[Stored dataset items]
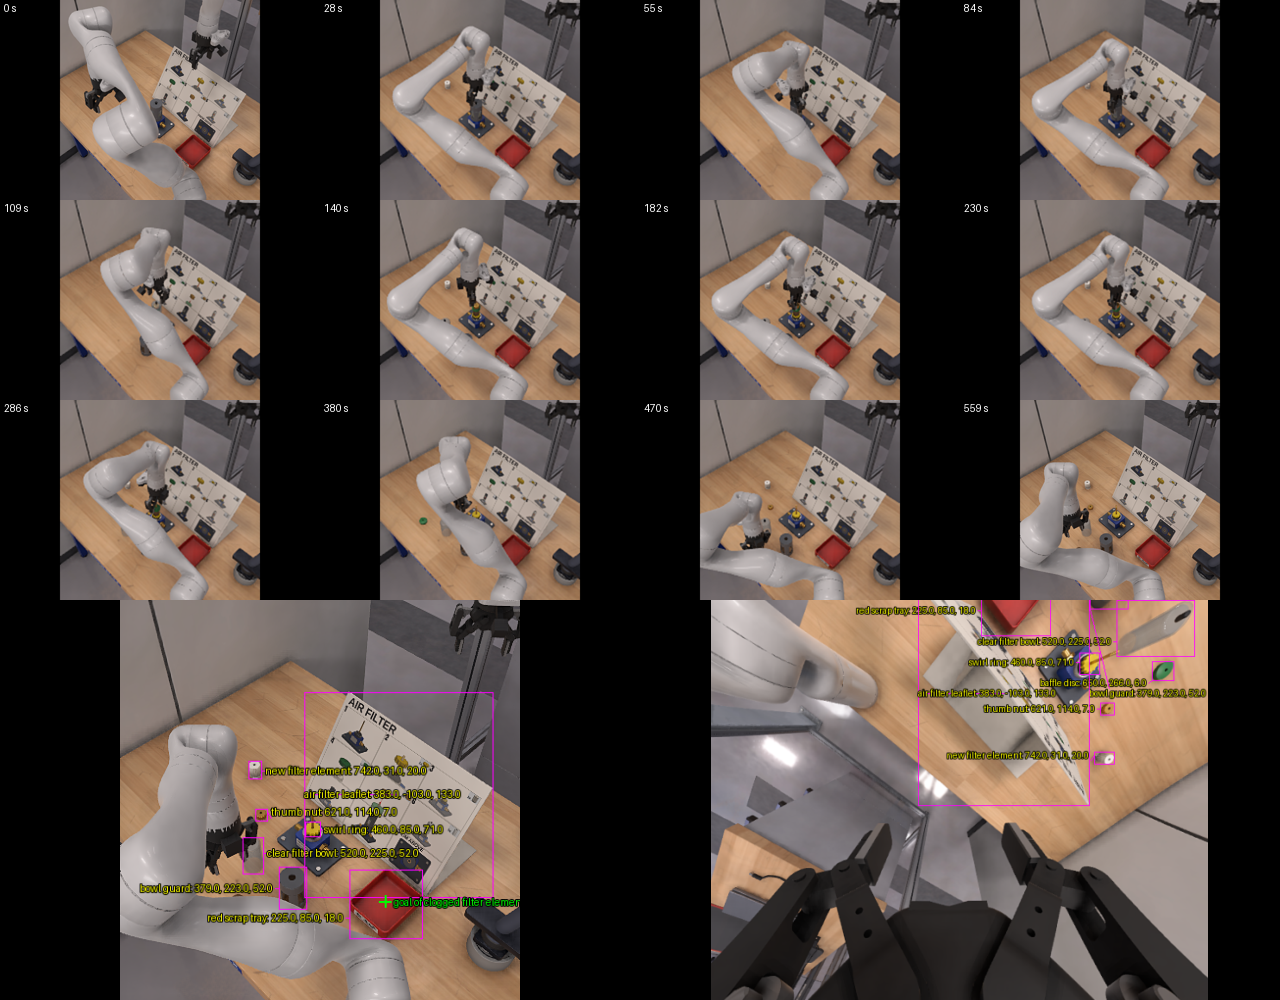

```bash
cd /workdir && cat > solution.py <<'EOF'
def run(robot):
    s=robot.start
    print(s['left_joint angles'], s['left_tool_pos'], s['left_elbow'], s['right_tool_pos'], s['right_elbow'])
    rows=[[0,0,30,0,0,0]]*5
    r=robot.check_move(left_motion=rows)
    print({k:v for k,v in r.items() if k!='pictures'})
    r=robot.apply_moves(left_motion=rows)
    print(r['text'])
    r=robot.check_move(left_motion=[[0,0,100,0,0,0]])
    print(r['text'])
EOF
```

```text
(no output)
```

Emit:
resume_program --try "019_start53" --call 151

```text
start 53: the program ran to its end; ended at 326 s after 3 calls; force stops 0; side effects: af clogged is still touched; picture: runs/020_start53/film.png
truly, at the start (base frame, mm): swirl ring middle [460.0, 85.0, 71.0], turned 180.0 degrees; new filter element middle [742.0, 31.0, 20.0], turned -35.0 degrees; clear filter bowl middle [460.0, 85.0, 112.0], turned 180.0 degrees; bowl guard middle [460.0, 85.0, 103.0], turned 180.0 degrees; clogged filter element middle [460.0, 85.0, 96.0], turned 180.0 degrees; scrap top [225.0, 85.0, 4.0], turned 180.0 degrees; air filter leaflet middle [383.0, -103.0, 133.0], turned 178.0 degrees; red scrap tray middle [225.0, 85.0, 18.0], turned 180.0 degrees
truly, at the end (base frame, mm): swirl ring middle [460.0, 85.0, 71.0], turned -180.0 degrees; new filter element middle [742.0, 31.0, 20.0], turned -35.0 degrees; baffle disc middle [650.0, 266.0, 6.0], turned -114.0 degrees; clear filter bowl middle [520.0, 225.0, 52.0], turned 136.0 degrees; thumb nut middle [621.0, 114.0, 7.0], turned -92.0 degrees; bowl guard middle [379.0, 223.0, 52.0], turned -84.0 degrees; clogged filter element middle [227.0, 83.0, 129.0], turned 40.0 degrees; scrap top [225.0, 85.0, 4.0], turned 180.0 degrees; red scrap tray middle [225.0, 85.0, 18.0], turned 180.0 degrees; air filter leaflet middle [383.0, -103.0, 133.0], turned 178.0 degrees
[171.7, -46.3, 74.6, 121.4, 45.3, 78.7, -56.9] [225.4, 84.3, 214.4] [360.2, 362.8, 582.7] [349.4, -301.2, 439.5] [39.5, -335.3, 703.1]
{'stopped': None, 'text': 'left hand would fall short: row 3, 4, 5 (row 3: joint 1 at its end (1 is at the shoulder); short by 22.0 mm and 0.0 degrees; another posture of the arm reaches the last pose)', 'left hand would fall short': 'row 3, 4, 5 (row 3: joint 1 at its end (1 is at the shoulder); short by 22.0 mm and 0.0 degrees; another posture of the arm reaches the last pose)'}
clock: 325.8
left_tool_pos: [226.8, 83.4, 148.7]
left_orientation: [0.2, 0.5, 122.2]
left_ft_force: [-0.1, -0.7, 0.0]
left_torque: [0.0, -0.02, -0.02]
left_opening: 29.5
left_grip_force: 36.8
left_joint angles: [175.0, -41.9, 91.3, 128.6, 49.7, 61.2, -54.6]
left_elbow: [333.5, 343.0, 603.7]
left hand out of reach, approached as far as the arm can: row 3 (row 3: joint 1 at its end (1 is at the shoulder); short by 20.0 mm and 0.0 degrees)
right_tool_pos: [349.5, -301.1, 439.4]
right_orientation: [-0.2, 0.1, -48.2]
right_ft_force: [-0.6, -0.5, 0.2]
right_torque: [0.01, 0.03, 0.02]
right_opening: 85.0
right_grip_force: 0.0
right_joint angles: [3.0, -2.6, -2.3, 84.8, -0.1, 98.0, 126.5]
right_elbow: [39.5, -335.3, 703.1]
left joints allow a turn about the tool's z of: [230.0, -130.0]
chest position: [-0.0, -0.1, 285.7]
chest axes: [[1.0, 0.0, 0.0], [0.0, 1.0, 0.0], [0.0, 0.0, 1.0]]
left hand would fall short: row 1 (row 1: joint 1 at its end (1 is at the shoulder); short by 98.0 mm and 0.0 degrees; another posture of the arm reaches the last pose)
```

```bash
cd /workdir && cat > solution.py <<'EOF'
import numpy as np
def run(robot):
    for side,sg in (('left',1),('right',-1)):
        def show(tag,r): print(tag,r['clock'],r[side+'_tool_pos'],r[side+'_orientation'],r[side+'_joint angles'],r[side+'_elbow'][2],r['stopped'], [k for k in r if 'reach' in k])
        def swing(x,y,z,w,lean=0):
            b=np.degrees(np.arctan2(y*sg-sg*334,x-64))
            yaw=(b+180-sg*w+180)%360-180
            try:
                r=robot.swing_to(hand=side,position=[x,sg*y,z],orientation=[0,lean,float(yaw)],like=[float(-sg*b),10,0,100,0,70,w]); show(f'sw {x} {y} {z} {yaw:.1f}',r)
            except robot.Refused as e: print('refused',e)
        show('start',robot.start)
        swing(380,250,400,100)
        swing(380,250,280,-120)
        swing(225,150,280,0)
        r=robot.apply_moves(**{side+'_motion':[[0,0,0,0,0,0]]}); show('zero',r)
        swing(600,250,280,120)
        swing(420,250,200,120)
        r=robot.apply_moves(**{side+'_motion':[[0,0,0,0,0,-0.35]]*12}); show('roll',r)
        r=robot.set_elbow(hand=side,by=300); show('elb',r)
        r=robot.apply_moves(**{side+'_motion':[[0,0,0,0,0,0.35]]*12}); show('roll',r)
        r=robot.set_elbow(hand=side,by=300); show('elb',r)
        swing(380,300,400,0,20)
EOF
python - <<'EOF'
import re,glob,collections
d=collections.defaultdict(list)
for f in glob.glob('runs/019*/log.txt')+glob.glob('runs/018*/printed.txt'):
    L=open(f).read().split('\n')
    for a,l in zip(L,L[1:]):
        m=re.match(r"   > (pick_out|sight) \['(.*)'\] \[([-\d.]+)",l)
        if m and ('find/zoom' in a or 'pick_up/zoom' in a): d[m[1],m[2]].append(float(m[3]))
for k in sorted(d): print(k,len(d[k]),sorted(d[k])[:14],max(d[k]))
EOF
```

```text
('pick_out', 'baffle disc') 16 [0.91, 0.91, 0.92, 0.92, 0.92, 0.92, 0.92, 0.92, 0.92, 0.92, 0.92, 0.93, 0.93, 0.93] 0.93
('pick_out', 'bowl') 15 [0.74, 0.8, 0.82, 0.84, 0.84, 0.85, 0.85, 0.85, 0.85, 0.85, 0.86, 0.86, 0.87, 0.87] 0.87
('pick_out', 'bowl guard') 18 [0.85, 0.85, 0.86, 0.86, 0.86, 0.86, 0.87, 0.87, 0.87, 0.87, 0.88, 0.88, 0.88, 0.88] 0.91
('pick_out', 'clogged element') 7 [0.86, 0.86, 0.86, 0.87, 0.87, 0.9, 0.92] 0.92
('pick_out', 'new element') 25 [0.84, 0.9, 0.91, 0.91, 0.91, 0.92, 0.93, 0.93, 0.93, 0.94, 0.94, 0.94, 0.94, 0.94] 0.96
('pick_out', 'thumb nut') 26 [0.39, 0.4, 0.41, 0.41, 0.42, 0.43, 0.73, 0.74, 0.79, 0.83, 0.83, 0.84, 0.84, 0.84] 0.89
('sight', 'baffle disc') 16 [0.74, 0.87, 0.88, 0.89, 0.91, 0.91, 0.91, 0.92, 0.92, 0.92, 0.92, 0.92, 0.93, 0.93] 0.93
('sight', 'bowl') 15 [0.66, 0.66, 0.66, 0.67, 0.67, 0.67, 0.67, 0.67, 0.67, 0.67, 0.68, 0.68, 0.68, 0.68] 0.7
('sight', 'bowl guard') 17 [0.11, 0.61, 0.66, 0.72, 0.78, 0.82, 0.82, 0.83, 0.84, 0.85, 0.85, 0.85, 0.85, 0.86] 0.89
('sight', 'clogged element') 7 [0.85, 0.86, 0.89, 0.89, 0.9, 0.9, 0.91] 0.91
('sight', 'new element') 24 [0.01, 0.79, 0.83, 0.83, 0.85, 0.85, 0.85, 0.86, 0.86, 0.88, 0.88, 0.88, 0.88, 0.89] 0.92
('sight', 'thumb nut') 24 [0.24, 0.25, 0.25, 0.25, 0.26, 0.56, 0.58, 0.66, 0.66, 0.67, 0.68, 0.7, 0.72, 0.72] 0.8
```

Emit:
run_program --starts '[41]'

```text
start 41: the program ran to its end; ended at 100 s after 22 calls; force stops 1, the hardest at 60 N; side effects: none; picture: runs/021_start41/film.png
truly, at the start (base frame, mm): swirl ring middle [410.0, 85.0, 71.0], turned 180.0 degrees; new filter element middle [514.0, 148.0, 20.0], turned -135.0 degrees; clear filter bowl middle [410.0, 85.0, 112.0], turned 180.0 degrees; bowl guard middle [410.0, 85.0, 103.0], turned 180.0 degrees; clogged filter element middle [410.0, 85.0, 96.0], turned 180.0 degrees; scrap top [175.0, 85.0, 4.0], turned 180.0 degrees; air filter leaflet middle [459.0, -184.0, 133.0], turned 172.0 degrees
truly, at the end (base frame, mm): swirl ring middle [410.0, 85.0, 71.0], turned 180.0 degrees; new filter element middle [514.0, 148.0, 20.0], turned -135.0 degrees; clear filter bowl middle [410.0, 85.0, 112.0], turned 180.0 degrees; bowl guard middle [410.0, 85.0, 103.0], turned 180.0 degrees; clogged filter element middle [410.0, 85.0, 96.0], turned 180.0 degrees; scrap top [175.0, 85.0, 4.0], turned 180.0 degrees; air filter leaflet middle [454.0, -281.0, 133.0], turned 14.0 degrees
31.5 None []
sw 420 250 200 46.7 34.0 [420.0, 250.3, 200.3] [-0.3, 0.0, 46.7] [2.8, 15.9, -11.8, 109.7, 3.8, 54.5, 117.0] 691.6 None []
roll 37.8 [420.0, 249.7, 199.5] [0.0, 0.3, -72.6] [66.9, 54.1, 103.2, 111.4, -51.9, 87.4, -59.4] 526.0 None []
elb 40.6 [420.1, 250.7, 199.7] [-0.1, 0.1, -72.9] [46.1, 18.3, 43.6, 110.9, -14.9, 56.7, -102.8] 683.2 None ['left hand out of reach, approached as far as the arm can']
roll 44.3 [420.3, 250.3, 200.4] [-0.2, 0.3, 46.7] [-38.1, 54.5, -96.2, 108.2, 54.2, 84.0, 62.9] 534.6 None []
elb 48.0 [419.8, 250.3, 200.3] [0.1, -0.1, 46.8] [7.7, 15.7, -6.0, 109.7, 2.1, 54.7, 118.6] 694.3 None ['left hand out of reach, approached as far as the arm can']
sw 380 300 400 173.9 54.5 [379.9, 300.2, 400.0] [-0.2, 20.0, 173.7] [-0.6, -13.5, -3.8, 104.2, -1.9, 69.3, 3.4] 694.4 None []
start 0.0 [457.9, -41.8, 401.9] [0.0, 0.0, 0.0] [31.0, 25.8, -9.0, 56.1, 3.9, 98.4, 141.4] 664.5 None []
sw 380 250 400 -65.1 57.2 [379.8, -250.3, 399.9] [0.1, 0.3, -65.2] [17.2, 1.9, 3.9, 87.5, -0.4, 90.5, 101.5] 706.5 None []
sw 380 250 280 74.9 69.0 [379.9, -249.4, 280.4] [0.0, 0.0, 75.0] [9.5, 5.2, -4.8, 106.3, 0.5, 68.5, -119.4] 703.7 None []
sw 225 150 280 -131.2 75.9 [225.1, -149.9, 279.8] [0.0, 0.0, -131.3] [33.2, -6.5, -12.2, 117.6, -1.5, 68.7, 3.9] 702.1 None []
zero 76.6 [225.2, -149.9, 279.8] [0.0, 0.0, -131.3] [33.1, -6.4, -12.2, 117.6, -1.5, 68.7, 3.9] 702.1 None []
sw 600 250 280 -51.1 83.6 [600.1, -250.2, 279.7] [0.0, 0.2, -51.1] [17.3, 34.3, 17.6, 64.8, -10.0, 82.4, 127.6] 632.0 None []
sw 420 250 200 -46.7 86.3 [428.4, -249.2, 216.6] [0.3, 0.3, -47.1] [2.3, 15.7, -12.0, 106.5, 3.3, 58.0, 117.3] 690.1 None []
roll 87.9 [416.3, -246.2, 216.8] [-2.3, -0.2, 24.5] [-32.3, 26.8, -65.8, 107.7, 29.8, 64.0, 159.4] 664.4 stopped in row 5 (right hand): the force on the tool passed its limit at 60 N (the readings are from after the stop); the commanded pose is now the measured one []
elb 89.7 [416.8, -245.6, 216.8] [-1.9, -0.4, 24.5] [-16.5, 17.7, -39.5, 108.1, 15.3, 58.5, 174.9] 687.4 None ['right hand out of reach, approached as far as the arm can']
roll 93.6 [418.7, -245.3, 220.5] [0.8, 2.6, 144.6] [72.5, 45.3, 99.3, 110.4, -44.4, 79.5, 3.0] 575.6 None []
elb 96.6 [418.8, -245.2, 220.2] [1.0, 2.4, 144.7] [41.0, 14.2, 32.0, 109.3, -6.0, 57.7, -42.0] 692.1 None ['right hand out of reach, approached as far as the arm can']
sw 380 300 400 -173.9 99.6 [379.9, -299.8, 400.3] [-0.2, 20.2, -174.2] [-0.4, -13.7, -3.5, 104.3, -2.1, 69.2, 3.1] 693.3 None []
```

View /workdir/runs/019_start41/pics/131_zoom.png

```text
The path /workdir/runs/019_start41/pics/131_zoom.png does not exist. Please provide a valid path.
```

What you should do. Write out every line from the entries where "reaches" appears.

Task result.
{'stopped': None, 'text': 'left hand would fall short: row 3, 4, 5 (row 3: joint 1 at its end (1 is at the shoulder); short by 22.0 mm and 0.0 degrees; another posture of the arm reaches the last pose)', 'left hand would fall short': 'row 3, 4, 5 (row 3: joint 1 at its end (1 is at the shoulder); short by 22.0 mm and 0.0 degrees; another posture of the arm reaches the last pose)'}
left hand would fall short: row 1 (row 1: joint 1 at its end (1 is at the shoulder); short by 98.0 mm and 0.0 degrees; another posture of the arm reaches the last pose)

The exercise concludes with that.